Hacker News new | ask | show | jobs
by mjburgess 1286 days ago
Almost all the work of programmers is already automated in the form of everything you get via `pip`, `apt get` etc.

A very large part of what remains is the bit which cannot be automated: modelling real world (business) process in terms of the systems of automation which are available.

Programming is a modelling activity which is about phrasing sequences of available actions to represent a process. If AI systems generate code, then programming becomes the sequencing of AI prompts -- which are here then just a more natural language like version of programming.

Even in that world a significant amount of technical skill is required to ensure commands are sequenced correctly, the code is correct, etc.

For "AI" to replace this process it would not only have to be AGI, but also AGI fully embeded in the human social world of the processes were are modelling.

2 comments

In another life, I designed workflows that could be picked up by offshore teams to execute the actual work.
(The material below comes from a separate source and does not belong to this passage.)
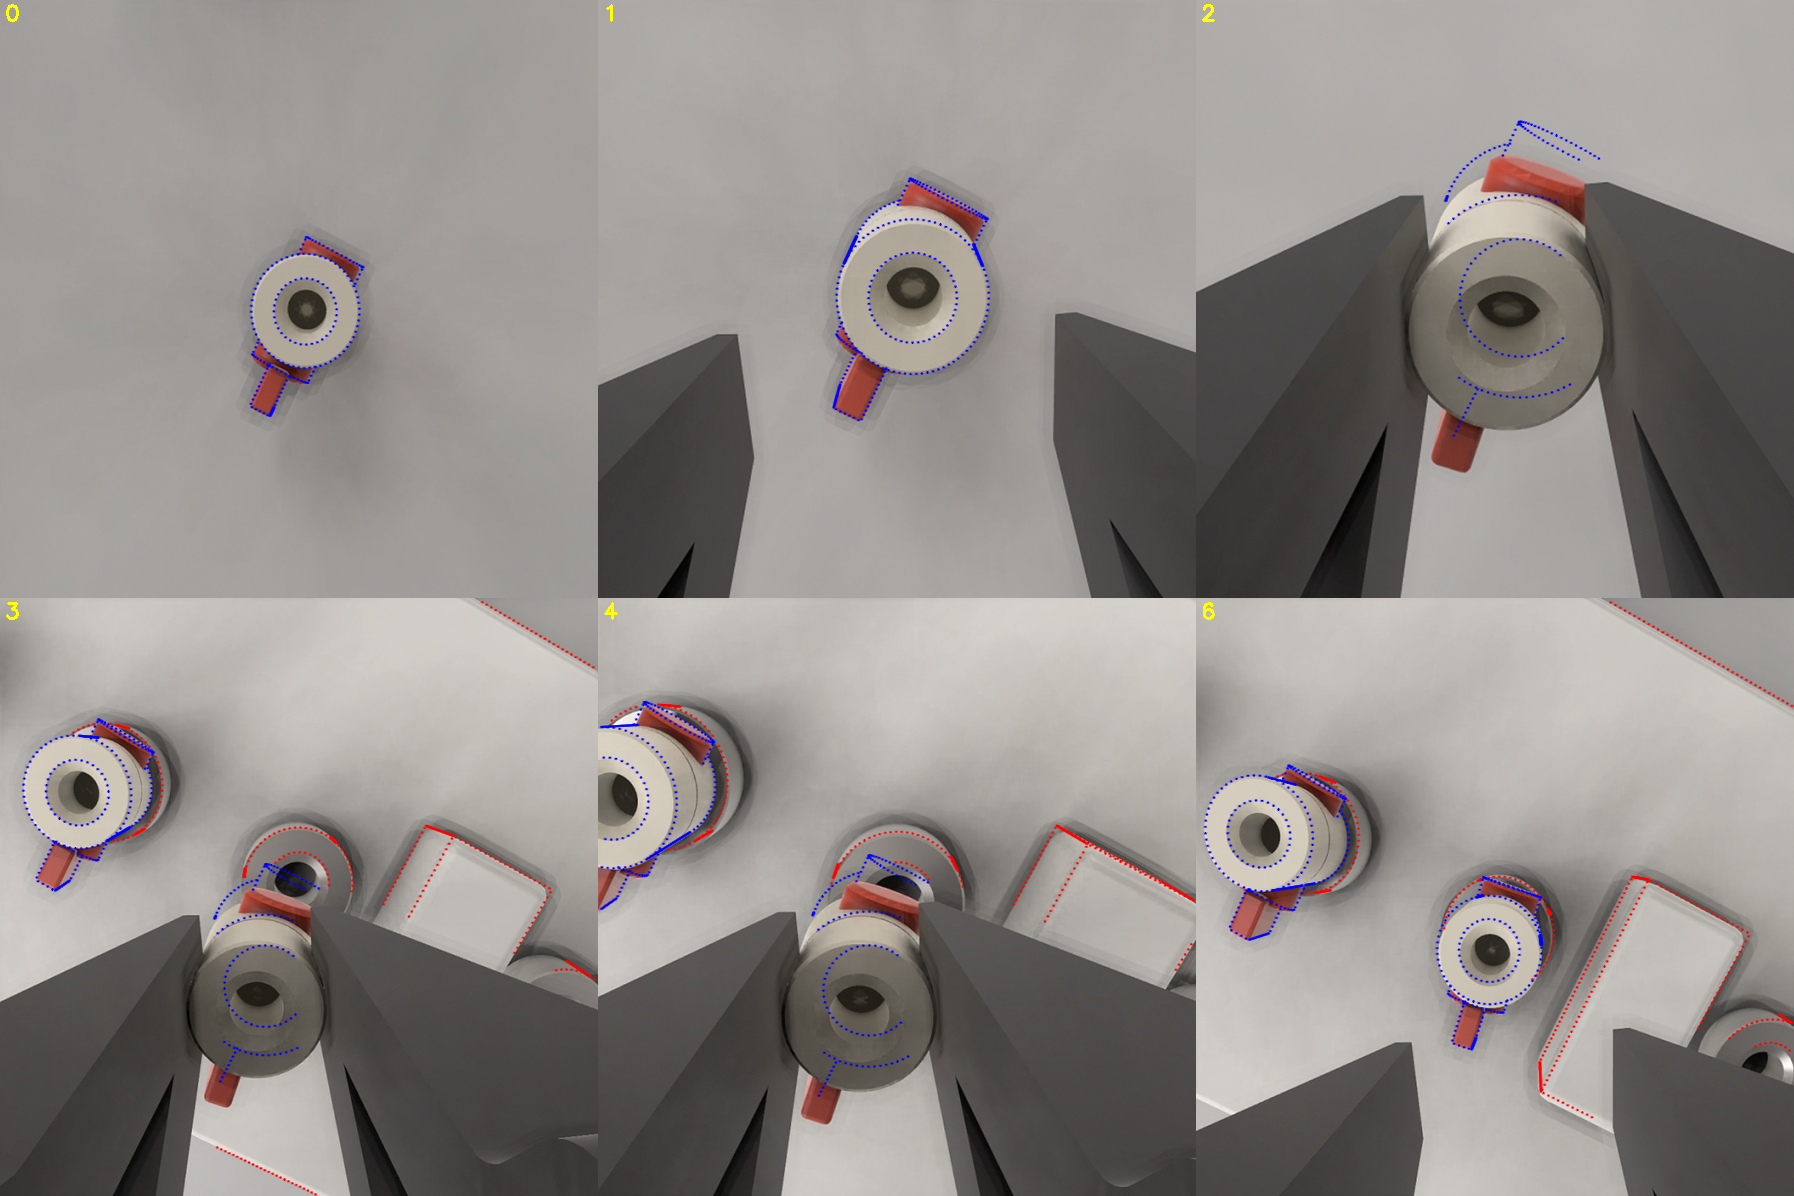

My observation was that a lot of my colleagues had no appetite for reasoning about processes, much less thinking through various edge cases to make sure the work was done correctly and covered enough cases to be a useful workflow with low incidents.

Colour me skeptical but I'm not convinced we will see an AGI that can solve business problems without killing the proverbial cat without lots of baby sitting.

So is programming the business of copy pasting from stackoverflow or is it the business of solving problems?

> So is programming the business of copy pasting from stackoverflow or is it the business of solving problems?

Both, but what you’ve missed is you’re still putting some devs out of work. And solving business problems is absolutely on the burner for AI right now so give them a few years and it will solve that too.

I remain unconvinced, there's a huge swathe of legacy industries that the pandemic showed up for being woefully stuck in the past - with "digitalisation" being a buzzwords thrown around during 2020-2021 for older industries that thought working in the 21st century entailed emailing CSVs to each other, working on physical desktops.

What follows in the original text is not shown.